A damages expert asserted Trust Company of the West (TCW) is owed $81.7 million in royalties due to trade secret theft as the high-profile civil case pitting the asset management firm against its former chief investment officer Jeffrey Gundlach resumed on Tuesday.
Both sides sued each other in one of the most contentious battles ever to grip the multitrillion-dollar bond fund world, after Gundlach was fired from TCW in December 2009 and set up a rival firm, DoubleLine Capital.
In September a Los Angeles jury ordered TCW to pay Gundlach $66.7 million in wages, to be divided by Gundlach between himself and his co-defendants. Gundlach and his associates sought hundreds of millions of dollars.
TCW prevailed in its claim that the fund manager took trade secrets.
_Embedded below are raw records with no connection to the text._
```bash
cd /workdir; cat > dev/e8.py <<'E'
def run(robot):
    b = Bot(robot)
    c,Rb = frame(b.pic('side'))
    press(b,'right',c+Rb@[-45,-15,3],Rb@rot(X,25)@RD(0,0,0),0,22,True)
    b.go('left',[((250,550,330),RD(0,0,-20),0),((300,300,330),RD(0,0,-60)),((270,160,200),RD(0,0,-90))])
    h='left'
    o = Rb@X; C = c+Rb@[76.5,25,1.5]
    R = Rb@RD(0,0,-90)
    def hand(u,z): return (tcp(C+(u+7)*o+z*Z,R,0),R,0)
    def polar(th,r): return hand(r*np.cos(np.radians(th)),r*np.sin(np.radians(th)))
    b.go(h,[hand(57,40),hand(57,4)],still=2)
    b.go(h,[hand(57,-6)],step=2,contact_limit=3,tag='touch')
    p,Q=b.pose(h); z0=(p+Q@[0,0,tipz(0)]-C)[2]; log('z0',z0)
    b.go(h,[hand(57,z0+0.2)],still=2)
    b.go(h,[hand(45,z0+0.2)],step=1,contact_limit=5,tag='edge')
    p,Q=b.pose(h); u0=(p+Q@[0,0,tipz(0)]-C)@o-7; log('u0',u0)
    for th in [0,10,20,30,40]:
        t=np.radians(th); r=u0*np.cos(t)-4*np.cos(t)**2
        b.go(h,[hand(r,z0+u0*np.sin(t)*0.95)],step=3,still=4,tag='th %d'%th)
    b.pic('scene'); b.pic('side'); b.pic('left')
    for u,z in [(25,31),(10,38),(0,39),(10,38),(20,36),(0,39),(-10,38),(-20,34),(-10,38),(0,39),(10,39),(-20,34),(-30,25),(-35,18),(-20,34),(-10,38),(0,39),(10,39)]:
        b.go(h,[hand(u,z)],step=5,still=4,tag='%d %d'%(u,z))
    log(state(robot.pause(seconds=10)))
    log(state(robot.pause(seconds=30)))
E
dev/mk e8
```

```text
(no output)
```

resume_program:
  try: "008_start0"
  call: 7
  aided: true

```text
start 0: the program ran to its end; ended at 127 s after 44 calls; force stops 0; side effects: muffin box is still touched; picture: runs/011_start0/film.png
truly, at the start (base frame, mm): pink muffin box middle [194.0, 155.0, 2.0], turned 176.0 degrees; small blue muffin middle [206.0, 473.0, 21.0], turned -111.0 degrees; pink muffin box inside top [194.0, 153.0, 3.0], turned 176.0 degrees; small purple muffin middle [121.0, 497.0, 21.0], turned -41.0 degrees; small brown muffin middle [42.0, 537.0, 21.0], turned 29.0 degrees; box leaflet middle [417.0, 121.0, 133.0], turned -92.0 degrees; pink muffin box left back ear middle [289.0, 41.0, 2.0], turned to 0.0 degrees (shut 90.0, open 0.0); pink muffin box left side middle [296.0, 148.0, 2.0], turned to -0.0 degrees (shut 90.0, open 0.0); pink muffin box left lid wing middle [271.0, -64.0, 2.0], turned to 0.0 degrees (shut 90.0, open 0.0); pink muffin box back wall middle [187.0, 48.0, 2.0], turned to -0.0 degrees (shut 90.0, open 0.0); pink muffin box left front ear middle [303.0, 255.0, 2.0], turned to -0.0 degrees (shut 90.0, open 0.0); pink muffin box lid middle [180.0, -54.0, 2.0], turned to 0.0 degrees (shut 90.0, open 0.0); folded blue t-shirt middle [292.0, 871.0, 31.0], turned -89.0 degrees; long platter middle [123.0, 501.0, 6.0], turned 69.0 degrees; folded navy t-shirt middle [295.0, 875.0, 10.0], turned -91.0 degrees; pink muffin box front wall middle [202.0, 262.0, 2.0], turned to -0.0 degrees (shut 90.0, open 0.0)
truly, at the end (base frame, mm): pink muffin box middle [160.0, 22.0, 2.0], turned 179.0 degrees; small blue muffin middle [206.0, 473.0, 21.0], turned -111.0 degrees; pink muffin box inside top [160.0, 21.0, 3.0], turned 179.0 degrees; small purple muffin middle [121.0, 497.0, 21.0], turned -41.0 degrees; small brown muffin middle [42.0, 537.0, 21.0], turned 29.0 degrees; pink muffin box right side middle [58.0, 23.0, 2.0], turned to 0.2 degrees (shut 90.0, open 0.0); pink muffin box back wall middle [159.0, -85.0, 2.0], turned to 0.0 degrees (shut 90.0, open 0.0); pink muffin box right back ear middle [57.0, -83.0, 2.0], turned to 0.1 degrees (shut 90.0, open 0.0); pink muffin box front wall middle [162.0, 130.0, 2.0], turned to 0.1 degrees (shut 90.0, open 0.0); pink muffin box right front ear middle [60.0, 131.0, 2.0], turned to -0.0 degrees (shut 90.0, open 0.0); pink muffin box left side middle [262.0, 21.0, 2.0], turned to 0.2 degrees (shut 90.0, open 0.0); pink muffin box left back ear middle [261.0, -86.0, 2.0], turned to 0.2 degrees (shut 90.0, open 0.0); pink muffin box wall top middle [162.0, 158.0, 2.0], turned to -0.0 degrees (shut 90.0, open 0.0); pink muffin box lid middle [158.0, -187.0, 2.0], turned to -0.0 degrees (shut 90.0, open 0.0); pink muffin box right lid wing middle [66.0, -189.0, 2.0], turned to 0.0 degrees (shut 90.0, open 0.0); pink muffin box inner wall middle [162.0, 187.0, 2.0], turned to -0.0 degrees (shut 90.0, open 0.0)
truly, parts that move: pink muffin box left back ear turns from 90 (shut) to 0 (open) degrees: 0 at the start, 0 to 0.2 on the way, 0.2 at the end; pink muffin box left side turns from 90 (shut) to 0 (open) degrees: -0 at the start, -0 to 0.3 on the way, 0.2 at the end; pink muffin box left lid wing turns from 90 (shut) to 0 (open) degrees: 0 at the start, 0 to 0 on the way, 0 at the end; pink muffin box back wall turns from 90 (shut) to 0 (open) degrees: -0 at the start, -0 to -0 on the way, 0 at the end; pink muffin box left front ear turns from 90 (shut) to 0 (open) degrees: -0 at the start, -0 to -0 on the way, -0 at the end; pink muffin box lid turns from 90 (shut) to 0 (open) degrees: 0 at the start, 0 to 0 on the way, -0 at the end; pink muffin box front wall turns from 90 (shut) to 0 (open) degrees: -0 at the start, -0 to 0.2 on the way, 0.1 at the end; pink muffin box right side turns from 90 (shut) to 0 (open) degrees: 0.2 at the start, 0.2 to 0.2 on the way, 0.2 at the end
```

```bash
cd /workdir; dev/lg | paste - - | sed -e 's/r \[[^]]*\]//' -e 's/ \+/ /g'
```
It is now up to the judge in the case to decide damages.
Bradford Cornell, a damages witness for TCW, a unit of French bank Societe Generale, said that without the use of proprietary information obtained from his former employer, Gundlach would not have been able to build up his new rival business, DoubleLine Capital, so quickly and effectively.
DoubleLine is less than two years old but is already managing $18 billion in assets, according to the most recent data given by DoubleLine.
“Without trade secrets, Gundlach’s business wouldn’t have been ready,” Cornell told California Superior Court Judge Carl West on Tuesday.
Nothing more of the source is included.